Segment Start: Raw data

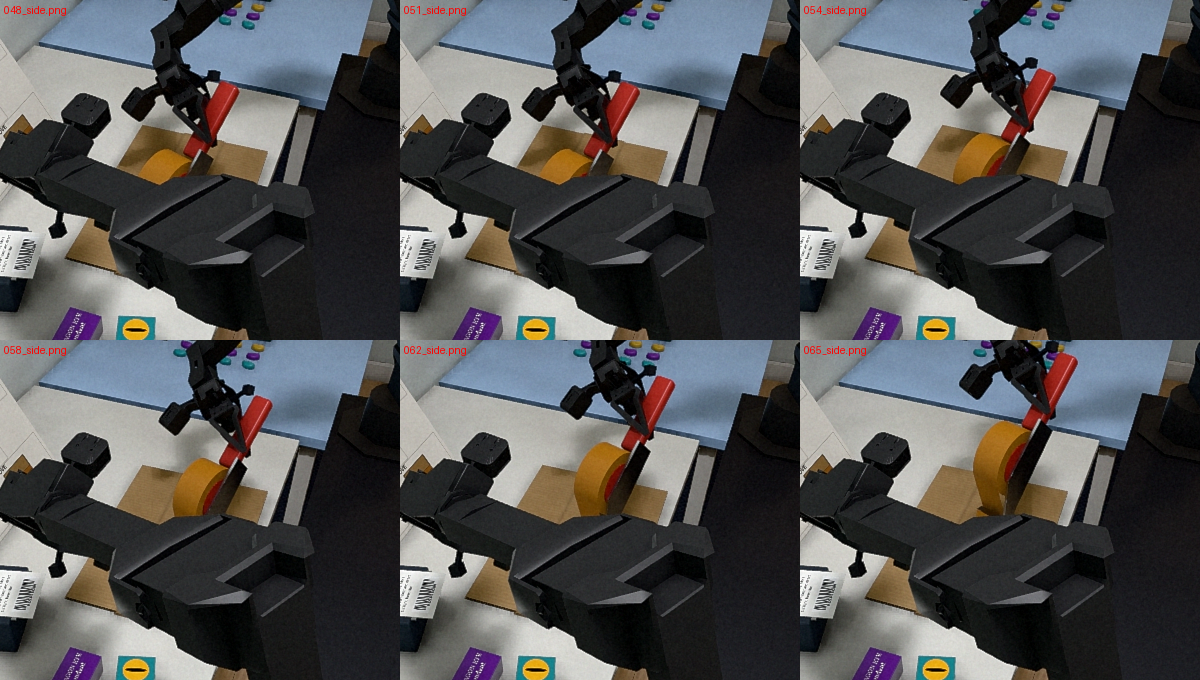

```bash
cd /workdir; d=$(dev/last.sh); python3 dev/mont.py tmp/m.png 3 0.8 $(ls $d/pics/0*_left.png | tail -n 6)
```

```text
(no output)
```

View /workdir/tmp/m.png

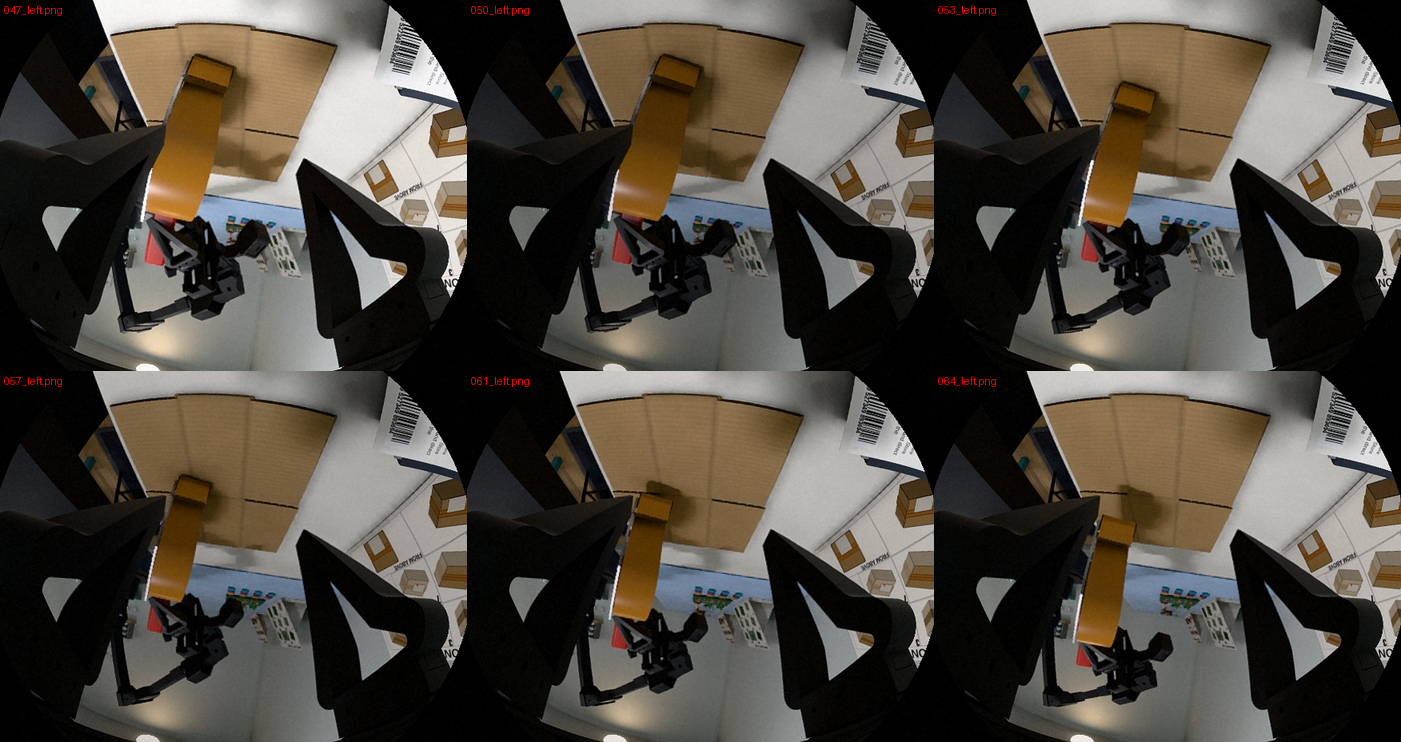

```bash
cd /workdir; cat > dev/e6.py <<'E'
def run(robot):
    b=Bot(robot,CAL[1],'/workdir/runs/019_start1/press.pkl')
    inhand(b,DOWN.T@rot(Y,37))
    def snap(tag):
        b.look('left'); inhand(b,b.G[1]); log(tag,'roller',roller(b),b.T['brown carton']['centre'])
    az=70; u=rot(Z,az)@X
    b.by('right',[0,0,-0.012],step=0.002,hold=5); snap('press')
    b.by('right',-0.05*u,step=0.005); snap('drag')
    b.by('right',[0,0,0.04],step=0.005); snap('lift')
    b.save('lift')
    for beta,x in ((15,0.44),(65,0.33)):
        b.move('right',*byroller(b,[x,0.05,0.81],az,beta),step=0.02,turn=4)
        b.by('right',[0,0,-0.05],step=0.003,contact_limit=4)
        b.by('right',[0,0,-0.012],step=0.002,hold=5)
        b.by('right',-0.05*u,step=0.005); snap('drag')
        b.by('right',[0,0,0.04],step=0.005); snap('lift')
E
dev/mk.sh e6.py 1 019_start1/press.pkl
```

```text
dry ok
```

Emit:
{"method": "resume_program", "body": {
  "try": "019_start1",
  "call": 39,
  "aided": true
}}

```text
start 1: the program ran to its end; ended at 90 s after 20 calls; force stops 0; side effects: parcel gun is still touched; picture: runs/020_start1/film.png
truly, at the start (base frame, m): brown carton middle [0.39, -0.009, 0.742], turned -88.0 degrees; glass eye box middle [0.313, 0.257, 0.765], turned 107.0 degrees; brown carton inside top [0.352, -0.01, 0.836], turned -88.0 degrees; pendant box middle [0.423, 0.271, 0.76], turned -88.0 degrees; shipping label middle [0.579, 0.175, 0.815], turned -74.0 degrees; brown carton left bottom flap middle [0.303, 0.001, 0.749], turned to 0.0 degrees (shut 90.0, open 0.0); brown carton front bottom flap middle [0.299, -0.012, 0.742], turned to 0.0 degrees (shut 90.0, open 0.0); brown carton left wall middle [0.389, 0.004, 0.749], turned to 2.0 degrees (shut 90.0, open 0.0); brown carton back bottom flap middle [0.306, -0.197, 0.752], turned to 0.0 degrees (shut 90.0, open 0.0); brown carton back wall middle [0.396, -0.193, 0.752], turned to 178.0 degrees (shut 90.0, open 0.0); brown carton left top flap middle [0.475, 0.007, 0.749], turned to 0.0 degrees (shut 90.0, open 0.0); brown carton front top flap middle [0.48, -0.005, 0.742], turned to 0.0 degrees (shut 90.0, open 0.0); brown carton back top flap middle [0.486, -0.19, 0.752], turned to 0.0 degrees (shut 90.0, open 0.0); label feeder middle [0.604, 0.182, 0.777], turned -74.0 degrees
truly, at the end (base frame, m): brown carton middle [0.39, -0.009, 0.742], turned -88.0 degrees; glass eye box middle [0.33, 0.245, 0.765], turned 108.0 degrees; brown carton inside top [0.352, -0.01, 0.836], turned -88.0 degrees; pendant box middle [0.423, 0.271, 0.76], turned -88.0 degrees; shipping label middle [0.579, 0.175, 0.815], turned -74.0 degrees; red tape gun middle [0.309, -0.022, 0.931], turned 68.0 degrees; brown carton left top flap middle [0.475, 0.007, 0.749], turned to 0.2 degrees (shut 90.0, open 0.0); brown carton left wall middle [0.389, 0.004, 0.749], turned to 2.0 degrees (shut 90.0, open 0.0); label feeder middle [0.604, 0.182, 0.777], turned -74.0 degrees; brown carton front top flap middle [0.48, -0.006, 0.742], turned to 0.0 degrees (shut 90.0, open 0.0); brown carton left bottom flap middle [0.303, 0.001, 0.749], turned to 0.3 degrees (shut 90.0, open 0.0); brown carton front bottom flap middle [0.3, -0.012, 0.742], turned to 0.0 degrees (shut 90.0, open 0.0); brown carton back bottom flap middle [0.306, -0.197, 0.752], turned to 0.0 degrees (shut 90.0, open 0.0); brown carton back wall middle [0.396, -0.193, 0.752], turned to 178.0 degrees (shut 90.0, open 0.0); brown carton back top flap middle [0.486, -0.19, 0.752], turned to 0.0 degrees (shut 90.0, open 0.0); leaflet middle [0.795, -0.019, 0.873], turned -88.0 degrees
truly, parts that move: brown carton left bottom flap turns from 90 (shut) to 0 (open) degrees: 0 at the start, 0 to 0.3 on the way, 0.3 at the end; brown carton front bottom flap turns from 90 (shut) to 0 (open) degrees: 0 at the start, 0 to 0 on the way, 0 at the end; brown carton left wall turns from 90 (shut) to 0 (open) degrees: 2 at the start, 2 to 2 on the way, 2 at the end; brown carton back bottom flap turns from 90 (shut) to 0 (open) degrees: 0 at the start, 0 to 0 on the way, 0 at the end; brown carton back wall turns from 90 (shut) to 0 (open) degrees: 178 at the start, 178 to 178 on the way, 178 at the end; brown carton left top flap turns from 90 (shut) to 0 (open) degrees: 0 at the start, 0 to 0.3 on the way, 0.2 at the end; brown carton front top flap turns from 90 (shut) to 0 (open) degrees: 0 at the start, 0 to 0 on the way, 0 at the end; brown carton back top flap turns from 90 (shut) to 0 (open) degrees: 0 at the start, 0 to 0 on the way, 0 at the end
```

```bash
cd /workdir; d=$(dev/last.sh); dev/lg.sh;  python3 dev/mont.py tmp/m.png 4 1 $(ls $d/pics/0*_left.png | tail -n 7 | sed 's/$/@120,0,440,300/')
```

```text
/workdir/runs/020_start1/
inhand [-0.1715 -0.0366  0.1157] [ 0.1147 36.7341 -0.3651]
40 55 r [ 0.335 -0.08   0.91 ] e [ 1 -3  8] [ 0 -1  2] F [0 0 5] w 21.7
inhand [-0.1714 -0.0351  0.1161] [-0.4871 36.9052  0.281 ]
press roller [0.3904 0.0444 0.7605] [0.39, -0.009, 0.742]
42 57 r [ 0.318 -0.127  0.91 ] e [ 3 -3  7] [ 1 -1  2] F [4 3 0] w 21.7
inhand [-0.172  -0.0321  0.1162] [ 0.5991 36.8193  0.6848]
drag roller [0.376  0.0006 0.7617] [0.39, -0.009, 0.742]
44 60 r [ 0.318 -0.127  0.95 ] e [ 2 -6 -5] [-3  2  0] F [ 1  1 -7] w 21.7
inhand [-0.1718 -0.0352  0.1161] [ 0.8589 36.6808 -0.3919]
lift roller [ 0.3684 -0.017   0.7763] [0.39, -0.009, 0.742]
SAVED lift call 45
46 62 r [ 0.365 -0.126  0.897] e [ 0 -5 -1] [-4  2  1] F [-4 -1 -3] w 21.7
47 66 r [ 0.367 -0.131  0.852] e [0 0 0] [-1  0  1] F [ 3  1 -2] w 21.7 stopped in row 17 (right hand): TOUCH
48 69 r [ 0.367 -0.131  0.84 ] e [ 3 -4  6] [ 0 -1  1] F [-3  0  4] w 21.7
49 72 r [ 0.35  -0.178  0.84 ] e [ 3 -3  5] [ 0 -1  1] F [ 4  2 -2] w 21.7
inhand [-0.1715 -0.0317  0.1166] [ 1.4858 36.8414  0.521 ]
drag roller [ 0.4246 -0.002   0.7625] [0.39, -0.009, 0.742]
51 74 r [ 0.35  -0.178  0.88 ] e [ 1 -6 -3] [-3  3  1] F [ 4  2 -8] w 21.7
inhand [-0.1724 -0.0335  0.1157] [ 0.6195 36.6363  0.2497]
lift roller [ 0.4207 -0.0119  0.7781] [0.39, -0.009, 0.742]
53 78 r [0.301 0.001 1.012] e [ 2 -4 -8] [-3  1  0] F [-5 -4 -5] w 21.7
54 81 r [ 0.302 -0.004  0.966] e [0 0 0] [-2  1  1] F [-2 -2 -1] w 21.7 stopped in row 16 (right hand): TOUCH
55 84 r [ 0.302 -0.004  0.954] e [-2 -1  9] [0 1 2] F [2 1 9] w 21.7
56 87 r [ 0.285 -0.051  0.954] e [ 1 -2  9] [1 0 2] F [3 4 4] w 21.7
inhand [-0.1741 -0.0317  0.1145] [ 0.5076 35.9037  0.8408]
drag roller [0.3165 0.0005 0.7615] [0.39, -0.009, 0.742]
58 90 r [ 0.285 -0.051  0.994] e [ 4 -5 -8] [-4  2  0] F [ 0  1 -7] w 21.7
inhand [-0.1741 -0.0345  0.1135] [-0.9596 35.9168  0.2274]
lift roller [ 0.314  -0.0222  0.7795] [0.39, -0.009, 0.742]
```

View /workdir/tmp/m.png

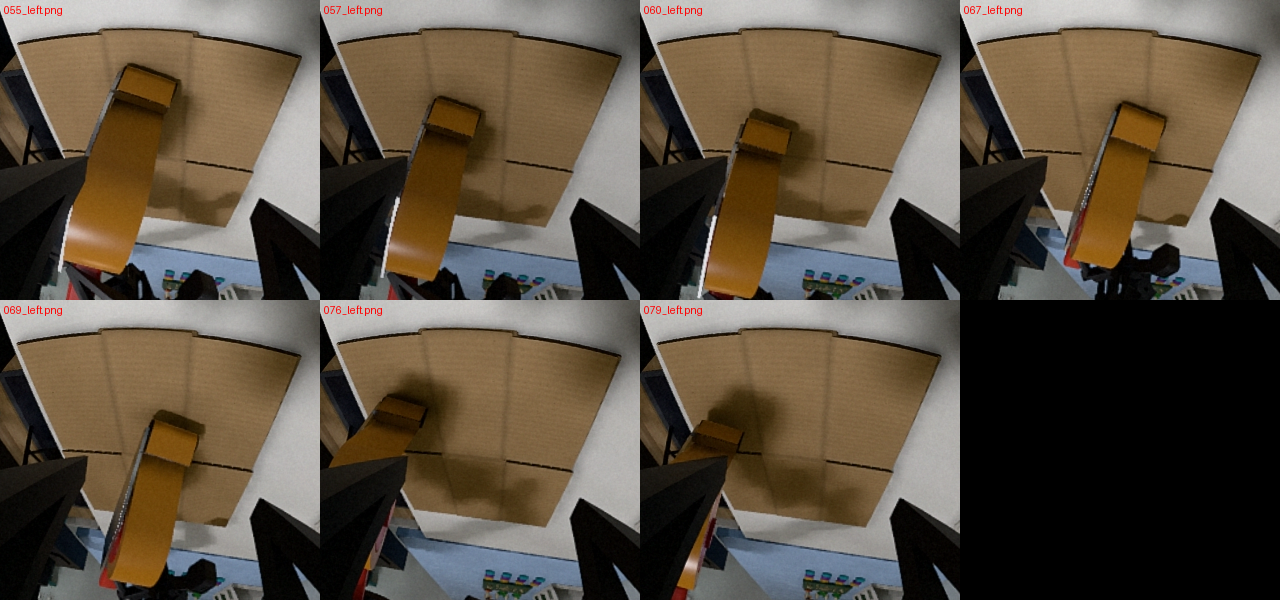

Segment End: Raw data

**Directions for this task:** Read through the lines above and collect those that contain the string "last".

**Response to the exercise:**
cd /workdir; d=$(dev/last.sh); python3 dev/mont.py tmp/m.png 3 0.8 $(ls $d/pics/0*_left.png | tail -n 6)
cd /workdir; d=$(dev/last.sh); dev/lg.sh;  python3 dev/mont.py tmp/m.png 4 1 $(ls $d/pics/0*_left.png | tail -n 7 | sed 's/$/@120,0,440,300/')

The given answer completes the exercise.